There are a whole lot of CEOs who need to be the neatest particular person within the room, however Brian’s acquired a singular method of placing sufficient folks in a room that the room turns into actually, actually, actually collectively sensible. And he will get extra out of the folks round him than any CEO I’ve ever seen. In order I depart, it’s a little bit of a remorse, as a result of I actually have loved the time in that type of setting. Nevertheless it’s additionally one which I feel goes to proceed to let the corporate be very revolutionary and be on a progress monitor. His fixed consumption of opinions, concepts, ideas that aren’t his however but he can form them and direct them — I feel is a successful recipe that’s going to be excellent for a very long time to return.
Roberts: Annie, how is that driving the innovation in your space, and the way your groups are stepping as much as the problem?
Baymiller: As Steve mentioned, it begins with Brian and the management staff’s dedication to essentially working at what it means to be a digital chief and the way we will go create distinctive capabilities for our clients. And that’s laborious work, as a result of no buyer is strictly like the opposite buyer.
Over the past two years, I’ve seen our enterprise groups actually open themselves up in a method of ideating about what the long run will be — determining how we rapidly consider what some potential alternatives could be and letting them fail quick in the event that they’re not the best factor for our clients or our market, after which taking a look at the way you be taught from a few of the ones that we expect may very well be fascinating.

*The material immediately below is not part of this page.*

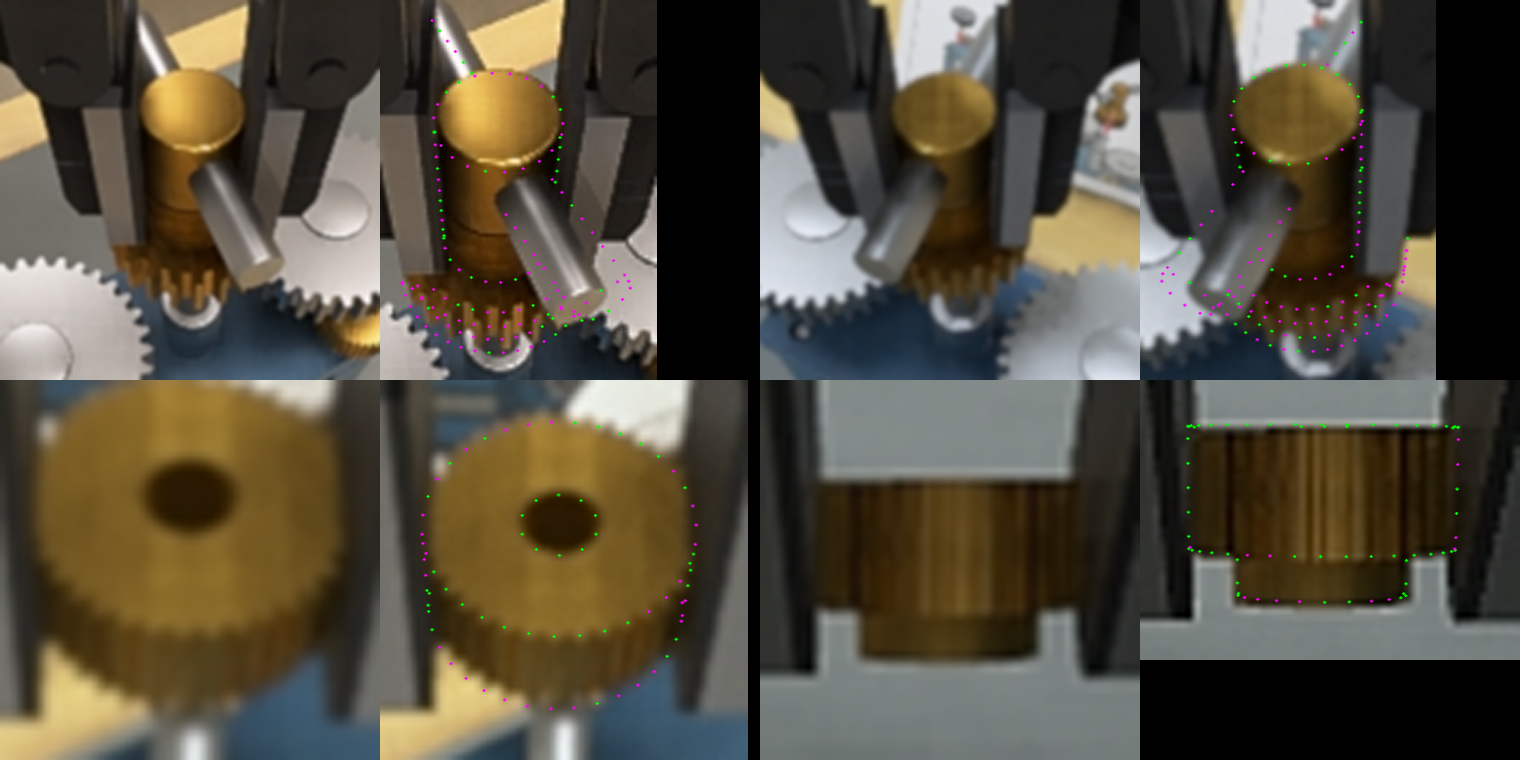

That may be an uncomfortable course of whenever you’re fascinated about issues that may have relevance years down the street and there’s heaps to do tomorrow. I feel we’ve navigated that basically properly, with folks feeling snug being susceptible in what they know and what they don’t know, but additionally bringing the numerous years of experiences we have now with a few of our leaders throughout the corporate to form that course of.
As we proceed to consider what innovation means for us throughout our merchandise, throughout digital, throughout sustainability, it’s that dedication to it, daily, of realizing that we’ve acquired to proceed to win in the present day, however we additionally need to win tomorrow, and we will’t quit one for the opposite. That’s an fascinating muscle to construct and I’m actually happy with how our leaders have pushed that change for the corporate.
For extra insights from Zerby and Baymiller on their profession journeys and main revolutionary IT groups, tune into the Tech Whisperers podcast.